Lesley (Judi Earl) is the convenor of the group, unpretentious and grounded, yet with odd ideas about self-help. Katie (Christina Berriman Dawson) is morose, glowering and reluctant mother of six, but who grows into the action and with the group. Sandra (Jessica Johnson) is the most forthright and belligerent, with a rough way with words, and who is incredibly articulate. Julia (Arabella Arnott) seems like she'll be an overly stereotypical materialistic middle-class lass, but isn't quite so clear-cut. Rosie (Zoe Lambert) is the theatre project leader, idealistic and driven, if less worldly than she might think. The cast is uniformly excellent, able to veer seamlessly between gags and pathos.

The play mixes and contrasts high and low cultural references – the ancient Greek Orpheus myth with Die Hard and Crinkly Bottom. This is necessary to take the audience with the action, and weave in the political ideas. What does this say to me about my life? You feel that Raynor is pondering and addressing this question for a wide range of local audiences – the play was also staged at Newcastle’s Alphabetti and the Washington Arts Centre. Music is shrewdly used: from a looped intro from recent-ish pop that I cannot place, to two Crowded House tracks, including the apt melancholy of ‘Don’t Dream It’s Over’ to close. 

She also astutely includes a mixed lexical register of “shite”, “asset management” and “wifey” and the ace wordplay of “Start Arts”. As well as posing the comical interrogative: ‘Remember Blobbyland?’ There is some sense of language being contested, while the financial parameters are set from Westminster.

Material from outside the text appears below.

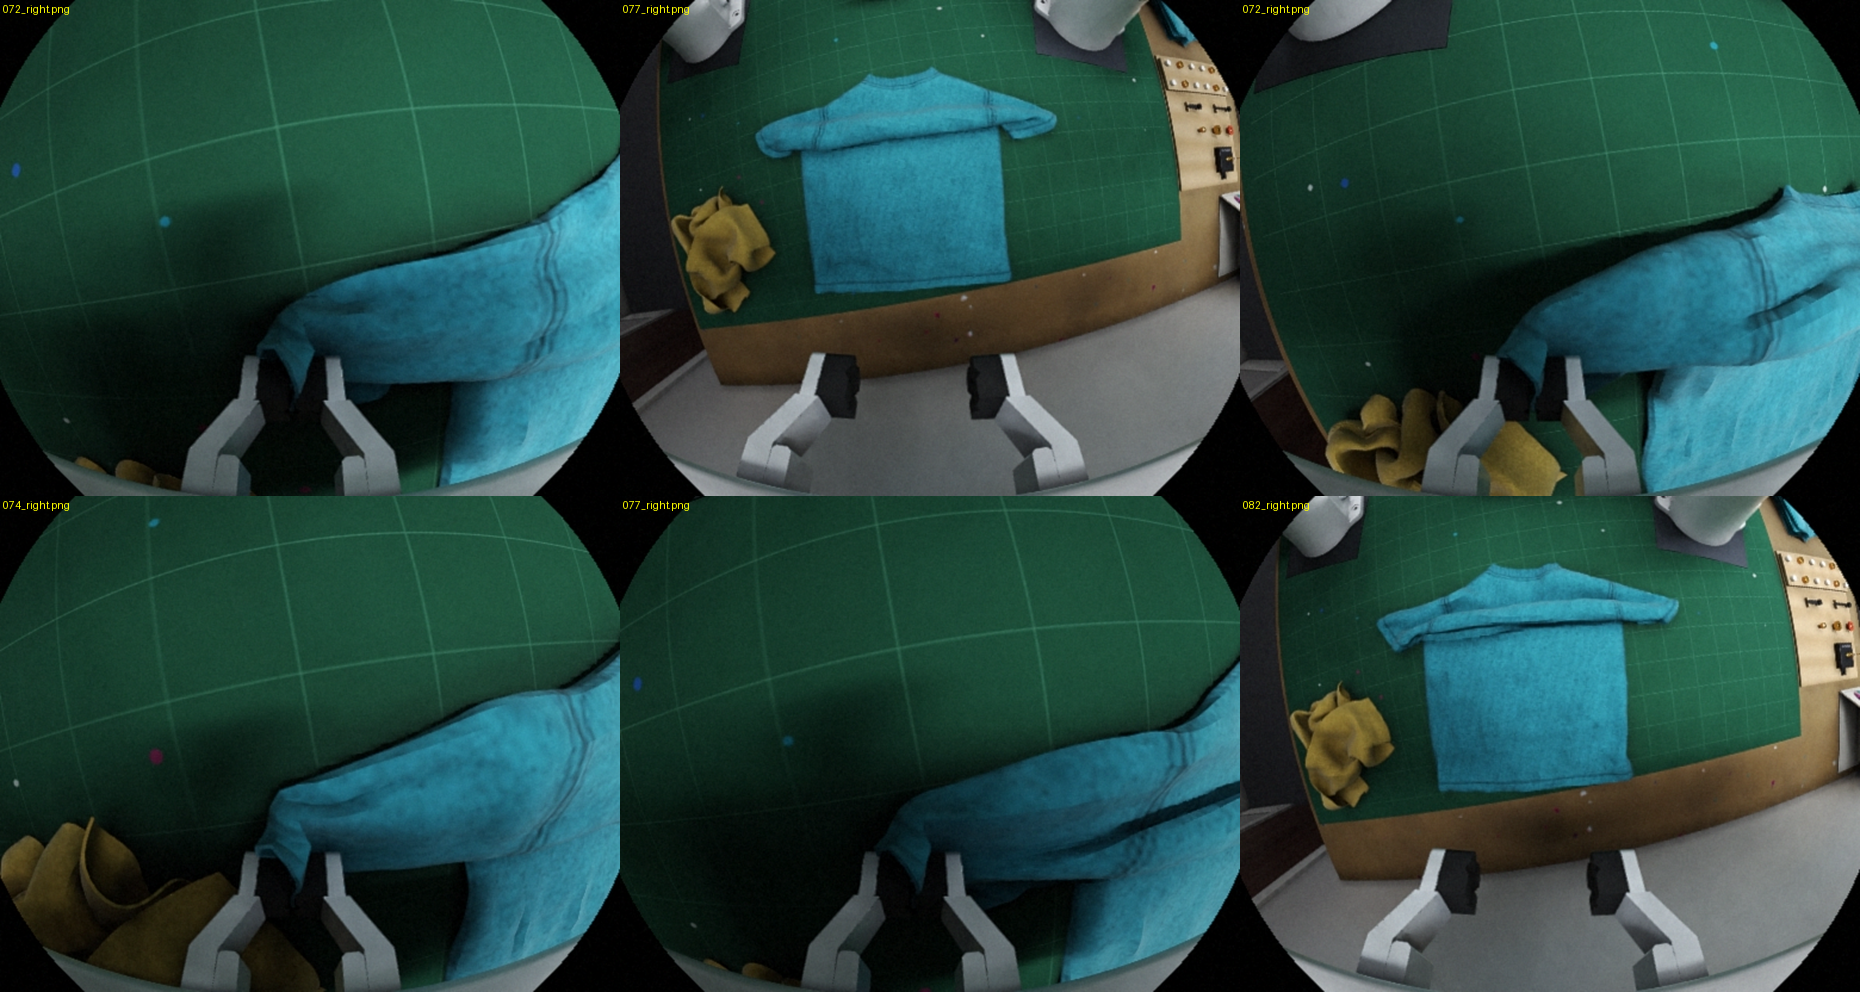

Ruth Raynor’s play is more Mhairi Black than Liz Kendall. It is controlled, funny and tender and yes, it is angry. There is class consciousness and compassion for disparate people. We need this sort of thing on telly, and a better BBC to produce many new and proudly low-budget single plays in place of high-cost adaptations and costume serials.


In post-Chavs era, we should have seen the back of grotesquely stereotypical representations of the working or under-classes. I don’t think we have. Nor does Raynor, who knows that current snobbery is the path to decay; she doesn’t just see the best in people, but sees that drawing lazy or prejudicial distinctions is not the way to live your life. The play carefully displays human differences and foibles, but implies that only in acting together – metaphorically and literally – can we laugh and connect, or indeed achieve anything of lasting worth.